Instead I cleaned my kitchen. Partly because one of my kids was stuck to the floor in there for quite some time. But mostly because I invited a friend I hadn't seen in fifteen years to come to my home and thus I had to create the facade that 1) I am a super housekeeper or 2) I am wealthy enough to have a cleaning lady.
I'm hoping she thinks #2, but not #2 + "she should find a better cleaning lady." But in reality she probably didn't even notice because I forgot to make her go on a tour of my house to show off its cleanliness.
Some of you may know my friend Kelly because she has a very funny blog here. But I knew her first because I met her seventeen years ago when we went to London during the summer of 1994 on a BYU study abroad program. And that was before blogs. Or even the internet (I am purposely not making the requisite Al Gore joke here because I happen to like the man).
And maybe you remember her post that referenced a smokey nine hour bus ride to Scotland -- if not it is here. You should read it. Then come back here.
All done? Well, I was on that carcinogen loaded bus and, not only do I have the scarred lungs to prove it, but also this picture of us waiting to board the bus:
See that girl with the totally high-tech walkman? That's me. And that other girl rockin' out on her headphones? Not Kelly. It's her sister. But Kelly is the one standing on her left in that cute dress that would sometimes come unbottuned as we were running to plays, or church, or other things you should be on time for.
Also,see that guy standing behind me? I totally
So we had a mini-London reunion of sorts, the three of us, plus Kelly's husband-- who we like, despite his not being an original member of the London '94 club-- and 1/5 of her children. We had lots of fun and I liked it when she said we had not changed at all.

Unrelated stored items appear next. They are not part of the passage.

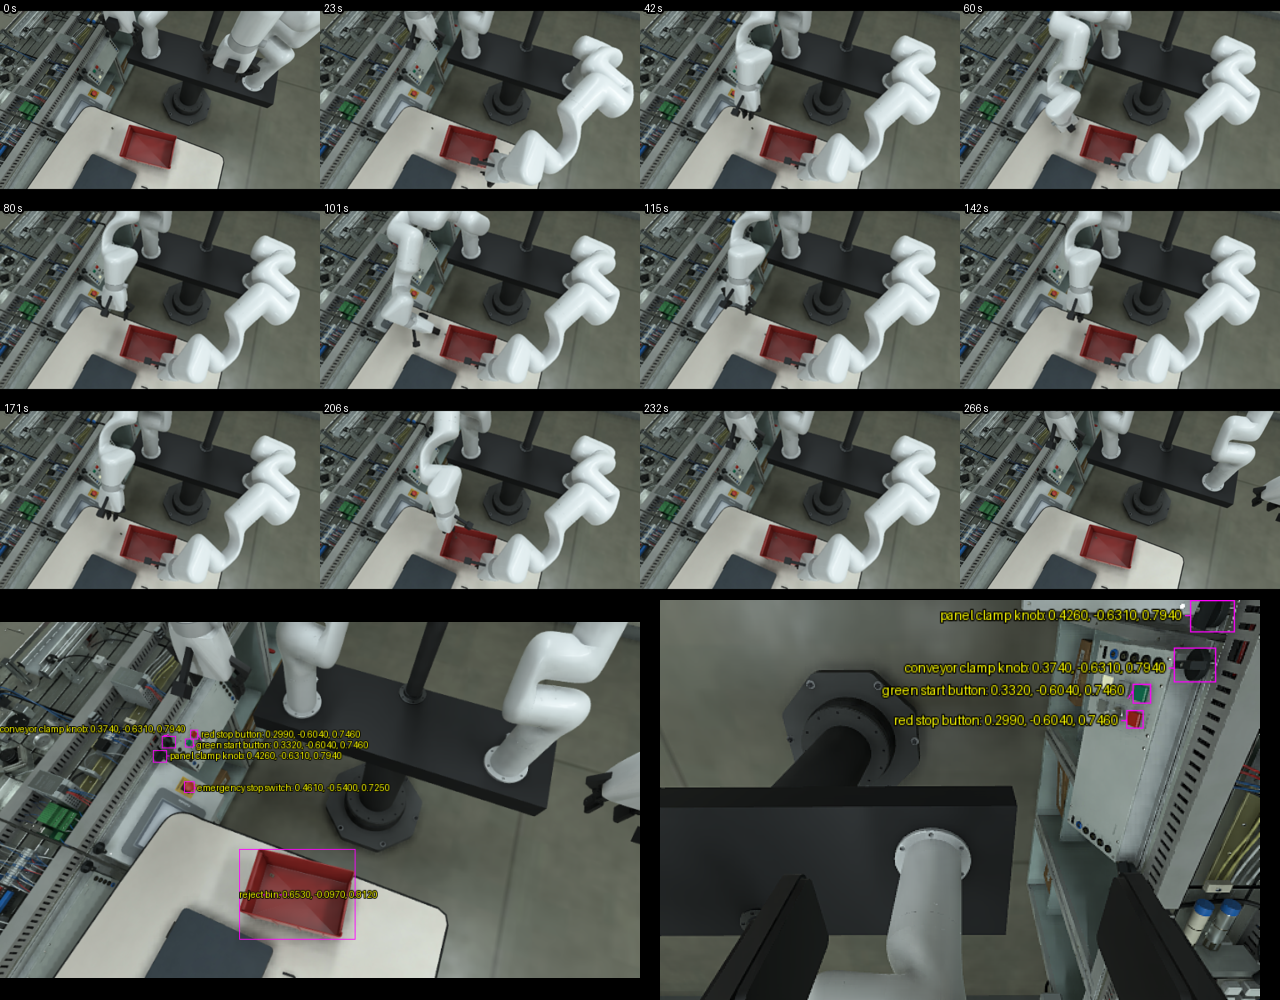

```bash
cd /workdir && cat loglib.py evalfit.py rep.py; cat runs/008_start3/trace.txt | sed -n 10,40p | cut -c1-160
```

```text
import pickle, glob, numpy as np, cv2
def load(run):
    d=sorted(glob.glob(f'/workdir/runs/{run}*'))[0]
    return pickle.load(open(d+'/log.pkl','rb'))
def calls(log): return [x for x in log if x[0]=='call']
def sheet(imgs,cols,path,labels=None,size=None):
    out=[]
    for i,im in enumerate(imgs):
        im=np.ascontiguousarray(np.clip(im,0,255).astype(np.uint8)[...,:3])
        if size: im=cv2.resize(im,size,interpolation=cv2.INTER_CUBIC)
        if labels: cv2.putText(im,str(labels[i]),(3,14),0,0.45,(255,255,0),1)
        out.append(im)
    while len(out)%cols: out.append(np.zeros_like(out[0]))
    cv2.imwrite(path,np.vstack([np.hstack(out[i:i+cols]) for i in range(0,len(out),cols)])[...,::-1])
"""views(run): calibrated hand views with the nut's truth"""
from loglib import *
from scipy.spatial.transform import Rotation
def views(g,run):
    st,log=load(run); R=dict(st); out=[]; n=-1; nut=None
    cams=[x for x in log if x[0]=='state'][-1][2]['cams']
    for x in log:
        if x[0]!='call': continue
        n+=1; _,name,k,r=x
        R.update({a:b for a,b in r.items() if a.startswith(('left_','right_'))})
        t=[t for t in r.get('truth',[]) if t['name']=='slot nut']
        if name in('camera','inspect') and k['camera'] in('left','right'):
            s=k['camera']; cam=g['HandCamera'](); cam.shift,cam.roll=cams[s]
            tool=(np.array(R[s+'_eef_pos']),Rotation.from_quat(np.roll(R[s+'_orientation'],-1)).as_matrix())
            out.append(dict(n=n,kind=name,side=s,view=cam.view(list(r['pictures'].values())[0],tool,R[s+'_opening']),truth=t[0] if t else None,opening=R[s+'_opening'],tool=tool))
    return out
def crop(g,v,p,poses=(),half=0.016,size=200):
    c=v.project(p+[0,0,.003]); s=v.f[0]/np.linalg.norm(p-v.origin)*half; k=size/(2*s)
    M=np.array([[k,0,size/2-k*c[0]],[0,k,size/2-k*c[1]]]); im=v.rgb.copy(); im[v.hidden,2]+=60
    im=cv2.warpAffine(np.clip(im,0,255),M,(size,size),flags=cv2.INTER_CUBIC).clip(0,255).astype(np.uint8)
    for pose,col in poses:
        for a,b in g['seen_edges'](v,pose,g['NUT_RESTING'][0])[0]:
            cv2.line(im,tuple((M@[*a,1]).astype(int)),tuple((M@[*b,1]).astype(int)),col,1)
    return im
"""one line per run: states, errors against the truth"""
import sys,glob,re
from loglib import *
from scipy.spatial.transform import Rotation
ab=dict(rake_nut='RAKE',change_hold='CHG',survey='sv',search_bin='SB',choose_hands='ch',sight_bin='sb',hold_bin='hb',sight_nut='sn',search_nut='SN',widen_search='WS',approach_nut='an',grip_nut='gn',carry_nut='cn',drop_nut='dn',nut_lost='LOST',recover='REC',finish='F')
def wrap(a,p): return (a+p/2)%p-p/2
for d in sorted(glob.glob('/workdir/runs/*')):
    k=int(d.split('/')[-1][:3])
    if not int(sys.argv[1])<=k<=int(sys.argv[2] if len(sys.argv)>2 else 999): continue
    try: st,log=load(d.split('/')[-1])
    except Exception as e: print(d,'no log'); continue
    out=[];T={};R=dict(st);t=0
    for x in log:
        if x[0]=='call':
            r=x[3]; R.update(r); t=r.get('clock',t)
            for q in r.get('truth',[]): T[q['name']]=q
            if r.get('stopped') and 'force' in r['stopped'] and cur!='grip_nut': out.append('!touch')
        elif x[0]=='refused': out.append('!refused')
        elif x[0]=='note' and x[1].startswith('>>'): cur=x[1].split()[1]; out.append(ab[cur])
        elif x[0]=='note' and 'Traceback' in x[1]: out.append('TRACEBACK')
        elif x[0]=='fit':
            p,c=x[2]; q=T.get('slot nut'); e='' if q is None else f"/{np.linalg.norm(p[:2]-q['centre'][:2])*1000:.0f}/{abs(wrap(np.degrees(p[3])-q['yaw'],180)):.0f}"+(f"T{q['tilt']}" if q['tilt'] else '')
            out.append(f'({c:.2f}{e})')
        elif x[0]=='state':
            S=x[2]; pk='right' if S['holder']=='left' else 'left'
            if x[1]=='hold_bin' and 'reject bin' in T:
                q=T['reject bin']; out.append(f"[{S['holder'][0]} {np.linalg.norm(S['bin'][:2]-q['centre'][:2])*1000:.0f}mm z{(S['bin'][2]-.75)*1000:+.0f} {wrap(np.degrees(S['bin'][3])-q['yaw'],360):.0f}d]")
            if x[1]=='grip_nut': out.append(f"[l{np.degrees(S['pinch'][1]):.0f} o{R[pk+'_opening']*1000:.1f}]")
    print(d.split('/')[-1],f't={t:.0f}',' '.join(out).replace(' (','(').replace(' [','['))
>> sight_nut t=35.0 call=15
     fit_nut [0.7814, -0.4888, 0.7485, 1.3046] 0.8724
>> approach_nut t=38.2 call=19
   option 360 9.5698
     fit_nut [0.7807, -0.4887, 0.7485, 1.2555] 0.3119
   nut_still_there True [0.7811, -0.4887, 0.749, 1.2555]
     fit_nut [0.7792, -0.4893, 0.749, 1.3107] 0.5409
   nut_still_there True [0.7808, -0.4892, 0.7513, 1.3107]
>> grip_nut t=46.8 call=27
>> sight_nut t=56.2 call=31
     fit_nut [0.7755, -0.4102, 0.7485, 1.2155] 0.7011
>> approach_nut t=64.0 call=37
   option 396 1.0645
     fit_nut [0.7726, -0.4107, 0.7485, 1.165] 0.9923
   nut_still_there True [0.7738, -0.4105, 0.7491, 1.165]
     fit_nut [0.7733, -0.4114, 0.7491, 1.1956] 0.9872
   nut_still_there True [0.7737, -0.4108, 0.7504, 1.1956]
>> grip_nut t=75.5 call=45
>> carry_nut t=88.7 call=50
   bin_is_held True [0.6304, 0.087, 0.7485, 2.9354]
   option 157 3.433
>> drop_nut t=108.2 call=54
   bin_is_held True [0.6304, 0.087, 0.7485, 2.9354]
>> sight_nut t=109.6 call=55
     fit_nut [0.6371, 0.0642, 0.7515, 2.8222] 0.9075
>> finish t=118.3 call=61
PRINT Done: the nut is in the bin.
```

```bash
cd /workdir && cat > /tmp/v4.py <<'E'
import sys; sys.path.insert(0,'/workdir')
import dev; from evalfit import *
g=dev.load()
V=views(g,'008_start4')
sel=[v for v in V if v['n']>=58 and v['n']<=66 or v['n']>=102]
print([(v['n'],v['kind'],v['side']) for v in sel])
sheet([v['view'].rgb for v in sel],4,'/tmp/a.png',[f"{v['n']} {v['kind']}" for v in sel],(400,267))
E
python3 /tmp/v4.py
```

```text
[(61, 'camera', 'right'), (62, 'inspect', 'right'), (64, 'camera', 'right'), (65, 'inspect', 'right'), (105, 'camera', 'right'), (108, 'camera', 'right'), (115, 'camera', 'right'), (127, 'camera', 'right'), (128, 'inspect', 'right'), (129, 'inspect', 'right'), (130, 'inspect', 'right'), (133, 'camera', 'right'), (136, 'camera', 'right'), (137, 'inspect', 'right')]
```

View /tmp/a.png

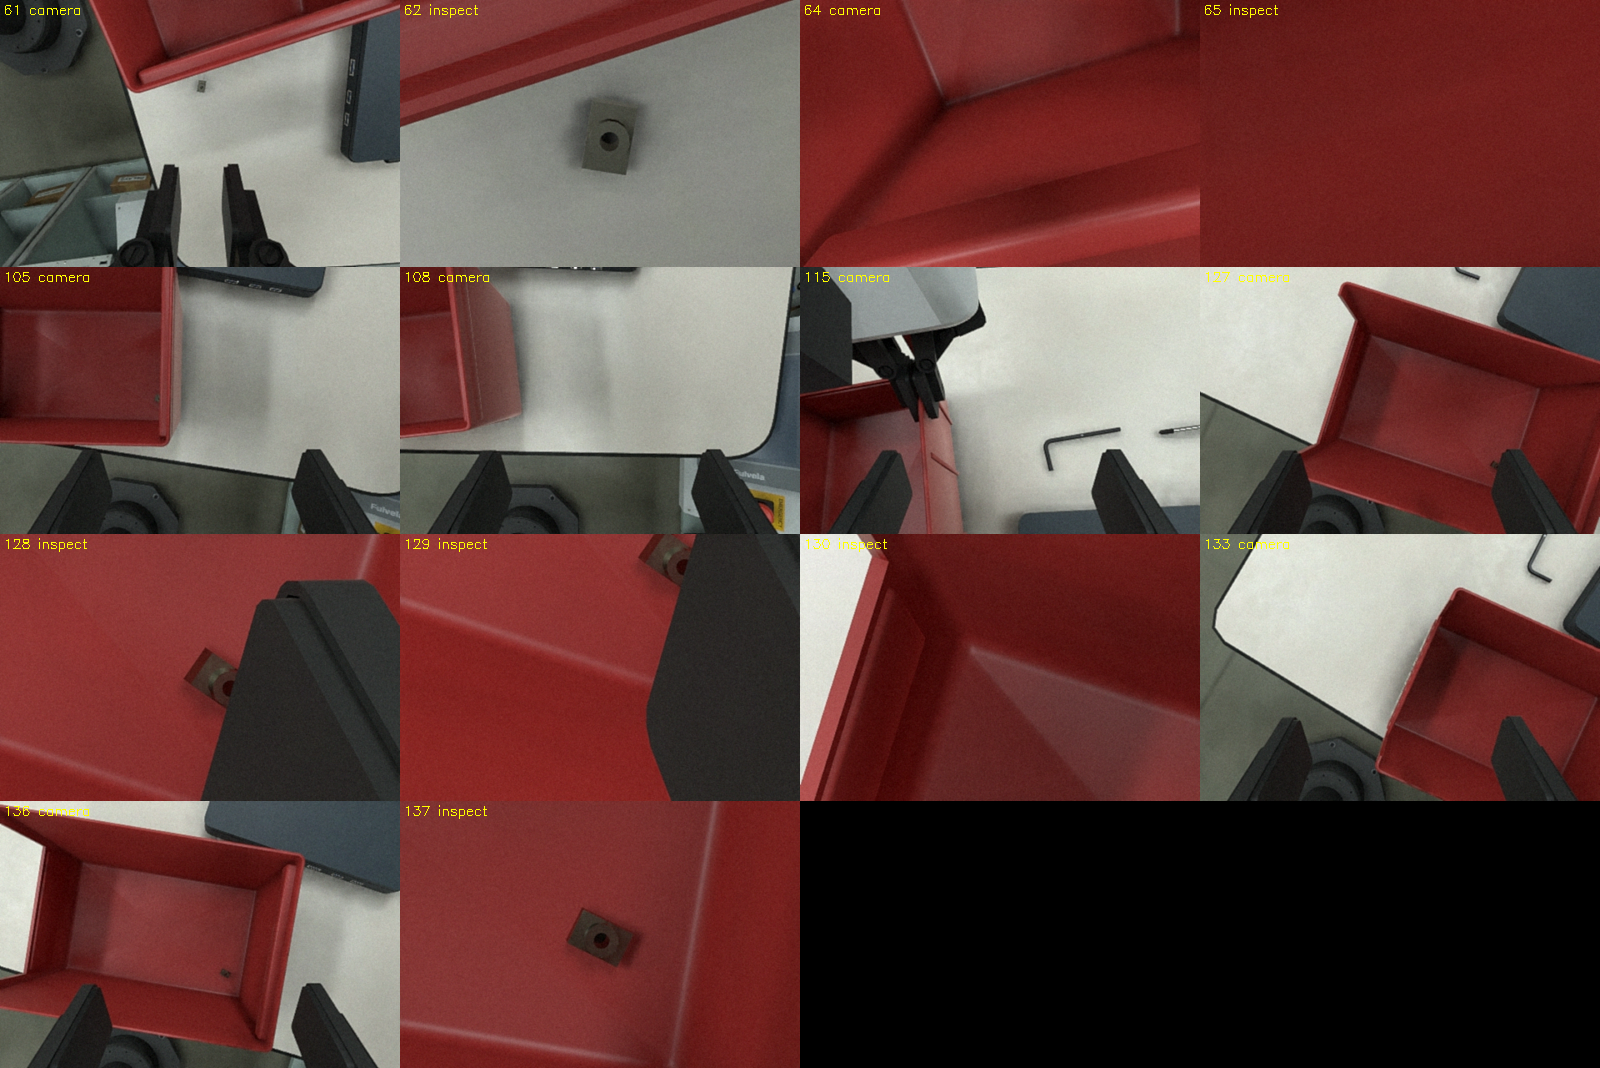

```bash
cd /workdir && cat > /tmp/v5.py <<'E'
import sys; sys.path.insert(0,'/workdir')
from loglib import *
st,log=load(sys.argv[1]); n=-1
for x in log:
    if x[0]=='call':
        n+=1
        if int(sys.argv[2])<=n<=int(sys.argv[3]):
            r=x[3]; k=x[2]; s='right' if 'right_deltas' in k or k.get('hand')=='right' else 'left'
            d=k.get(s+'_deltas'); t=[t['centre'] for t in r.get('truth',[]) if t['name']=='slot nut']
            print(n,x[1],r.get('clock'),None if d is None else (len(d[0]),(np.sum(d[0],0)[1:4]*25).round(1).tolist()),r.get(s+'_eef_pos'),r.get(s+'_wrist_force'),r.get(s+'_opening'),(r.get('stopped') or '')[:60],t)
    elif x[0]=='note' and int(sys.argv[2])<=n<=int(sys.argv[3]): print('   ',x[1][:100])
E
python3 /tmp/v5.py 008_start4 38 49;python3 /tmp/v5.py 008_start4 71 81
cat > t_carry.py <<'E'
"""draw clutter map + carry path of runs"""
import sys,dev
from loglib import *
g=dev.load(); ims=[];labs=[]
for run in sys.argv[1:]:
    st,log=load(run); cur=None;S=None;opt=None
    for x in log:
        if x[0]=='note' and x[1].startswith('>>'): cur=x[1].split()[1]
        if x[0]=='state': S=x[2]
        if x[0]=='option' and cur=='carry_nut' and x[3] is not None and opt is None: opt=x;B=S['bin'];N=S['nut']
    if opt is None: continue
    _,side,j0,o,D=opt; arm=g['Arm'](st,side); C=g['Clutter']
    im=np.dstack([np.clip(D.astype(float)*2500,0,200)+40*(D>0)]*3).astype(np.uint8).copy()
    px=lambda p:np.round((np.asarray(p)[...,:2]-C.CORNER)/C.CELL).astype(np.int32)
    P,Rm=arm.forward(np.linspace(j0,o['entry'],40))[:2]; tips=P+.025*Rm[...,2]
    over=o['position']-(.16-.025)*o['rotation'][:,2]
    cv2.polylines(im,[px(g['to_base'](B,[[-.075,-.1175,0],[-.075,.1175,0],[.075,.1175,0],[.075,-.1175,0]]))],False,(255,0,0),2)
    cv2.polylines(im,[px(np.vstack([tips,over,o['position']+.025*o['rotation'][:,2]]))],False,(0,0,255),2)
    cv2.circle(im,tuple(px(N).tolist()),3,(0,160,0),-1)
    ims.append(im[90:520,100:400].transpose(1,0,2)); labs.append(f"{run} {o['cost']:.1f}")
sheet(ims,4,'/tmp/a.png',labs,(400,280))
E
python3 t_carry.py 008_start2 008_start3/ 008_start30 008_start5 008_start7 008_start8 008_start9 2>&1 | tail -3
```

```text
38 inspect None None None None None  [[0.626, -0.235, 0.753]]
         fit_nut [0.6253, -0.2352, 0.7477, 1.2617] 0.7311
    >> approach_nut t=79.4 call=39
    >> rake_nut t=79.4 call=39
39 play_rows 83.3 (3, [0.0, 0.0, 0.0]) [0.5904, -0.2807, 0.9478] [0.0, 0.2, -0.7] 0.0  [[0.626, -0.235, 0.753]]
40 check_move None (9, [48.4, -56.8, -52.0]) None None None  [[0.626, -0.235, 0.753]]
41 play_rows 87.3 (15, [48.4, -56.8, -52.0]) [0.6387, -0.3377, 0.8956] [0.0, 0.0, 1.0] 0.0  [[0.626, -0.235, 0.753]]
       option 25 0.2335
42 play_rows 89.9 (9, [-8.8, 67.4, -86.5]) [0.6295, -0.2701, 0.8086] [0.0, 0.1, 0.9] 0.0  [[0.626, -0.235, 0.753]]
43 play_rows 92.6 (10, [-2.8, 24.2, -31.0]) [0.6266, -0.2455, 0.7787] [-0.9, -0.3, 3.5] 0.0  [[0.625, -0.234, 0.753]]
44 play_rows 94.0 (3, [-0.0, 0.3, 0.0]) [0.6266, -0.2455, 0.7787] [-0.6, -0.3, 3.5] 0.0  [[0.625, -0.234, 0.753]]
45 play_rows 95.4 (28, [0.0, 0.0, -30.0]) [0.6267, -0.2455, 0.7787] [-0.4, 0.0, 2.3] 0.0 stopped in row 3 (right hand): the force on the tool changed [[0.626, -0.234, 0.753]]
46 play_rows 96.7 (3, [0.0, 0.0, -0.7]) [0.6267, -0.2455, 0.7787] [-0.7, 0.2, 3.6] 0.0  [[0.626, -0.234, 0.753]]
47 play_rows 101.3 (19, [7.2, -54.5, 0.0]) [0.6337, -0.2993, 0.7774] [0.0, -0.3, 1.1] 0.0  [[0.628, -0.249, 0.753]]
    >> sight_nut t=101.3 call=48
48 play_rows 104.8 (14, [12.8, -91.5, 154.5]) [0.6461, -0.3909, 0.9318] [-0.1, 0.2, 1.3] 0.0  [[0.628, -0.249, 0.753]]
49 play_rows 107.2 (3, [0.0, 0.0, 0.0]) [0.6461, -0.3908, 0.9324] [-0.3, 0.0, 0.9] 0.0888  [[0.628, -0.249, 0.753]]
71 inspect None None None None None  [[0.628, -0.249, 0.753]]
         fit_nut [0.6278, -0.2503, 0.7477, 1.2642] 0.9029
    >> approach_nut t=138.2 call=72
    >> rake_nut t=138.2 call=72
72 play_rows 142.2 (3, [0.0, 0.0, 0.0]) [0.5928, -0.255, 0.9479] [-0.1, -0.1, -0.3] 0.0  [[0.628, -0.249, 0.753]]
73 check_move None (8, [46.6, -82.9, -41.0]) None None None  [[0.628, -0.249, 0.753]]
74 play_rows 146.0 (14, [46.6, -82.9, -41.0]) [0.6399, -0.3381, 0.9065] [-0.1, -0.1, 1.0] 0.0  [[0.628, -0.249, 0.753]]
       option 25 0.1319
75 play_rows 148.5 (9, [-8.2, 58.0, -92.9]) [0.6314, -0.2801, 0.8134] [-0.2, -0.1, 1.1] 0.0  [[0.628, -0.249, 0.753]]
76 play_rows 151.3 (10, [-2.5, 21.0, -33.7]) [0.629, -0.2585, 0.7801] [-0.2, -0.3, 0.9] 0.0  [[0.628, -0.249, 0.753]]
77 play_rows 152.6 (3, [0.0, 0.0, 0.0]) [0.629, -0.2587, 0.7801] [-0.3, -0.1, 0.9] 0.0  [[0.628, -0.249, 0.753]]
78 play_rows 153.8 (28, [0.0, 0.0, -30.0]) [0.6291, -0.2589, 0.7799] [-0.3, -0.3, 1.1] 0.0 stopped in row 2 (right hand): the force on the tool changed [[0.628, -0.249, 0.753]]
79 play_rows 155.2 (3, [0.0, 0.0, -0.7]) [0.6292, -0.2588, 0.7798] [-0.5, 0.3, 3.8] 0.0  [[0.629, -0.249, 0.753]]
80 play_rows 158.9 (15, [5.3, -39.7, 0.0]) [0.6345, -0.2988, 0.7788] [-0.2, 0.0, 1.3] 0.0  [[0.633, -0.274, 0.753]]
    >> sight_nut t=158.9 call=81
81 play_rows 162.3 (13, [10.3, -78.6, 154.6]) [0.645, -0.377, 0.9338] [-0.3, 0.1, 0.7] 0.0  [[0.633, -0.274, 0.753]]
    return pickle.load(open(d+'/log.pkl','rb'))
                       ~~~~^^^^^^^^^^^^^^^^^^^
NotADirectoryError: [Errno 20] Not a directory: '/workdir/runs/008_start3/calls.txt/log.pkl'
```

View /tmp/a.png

But I think she was maybe being nice. Or she is forgetful. Because here we are then:
And this is us now:
And this is the picture I (or maybe somebody else) took of Kelly and Jake (or possibly other people found on Google images under "attractive couple" because I actually forgot to take pictures, but you get the point.):
We would be jealous of their stunning good-looks except that they have added "visit Larsens" to their list of things to do on their yearly vacation to California. Right under "go to San Diego swap meet." Which, they say, is a good thing, so we will trust them and look forward to seeing them again next year.
P.S. Here, Kelly, is the promised picture of the Doc Martens I bought on Carnaby Street. Yours are much cooler. I don't think I would wear these to a U2 concert. But that old lady in the picture might.
4 comments:
Shawn, here -- I still like those sideburns.
Seriously, I just showed Kenny the second picture of you guys and he was like, "Whoa, how did she get a picture with Bob Dylan." And he was totally serious. Ahahahaha!
I bet you were rockin out to MJ on that hip walk man!
I don't know where u found that photo of us on the Internet, but it is a fair likeness. ;) and I'm so sorry I didn't fully inspect your kitchen, but the living room gave off a strong I-have-been-professionally-cleaned vibe, so your Saturday wasn't wasted. Those old photos made my day. Can't believe you remember about my trick dress. Jogging through the west end with my shirt open to my waist was my second most embarrassing moment ever. And we can't wait to see you next year! Maybe you can both wear your hair in fros. I'll wear mine, too.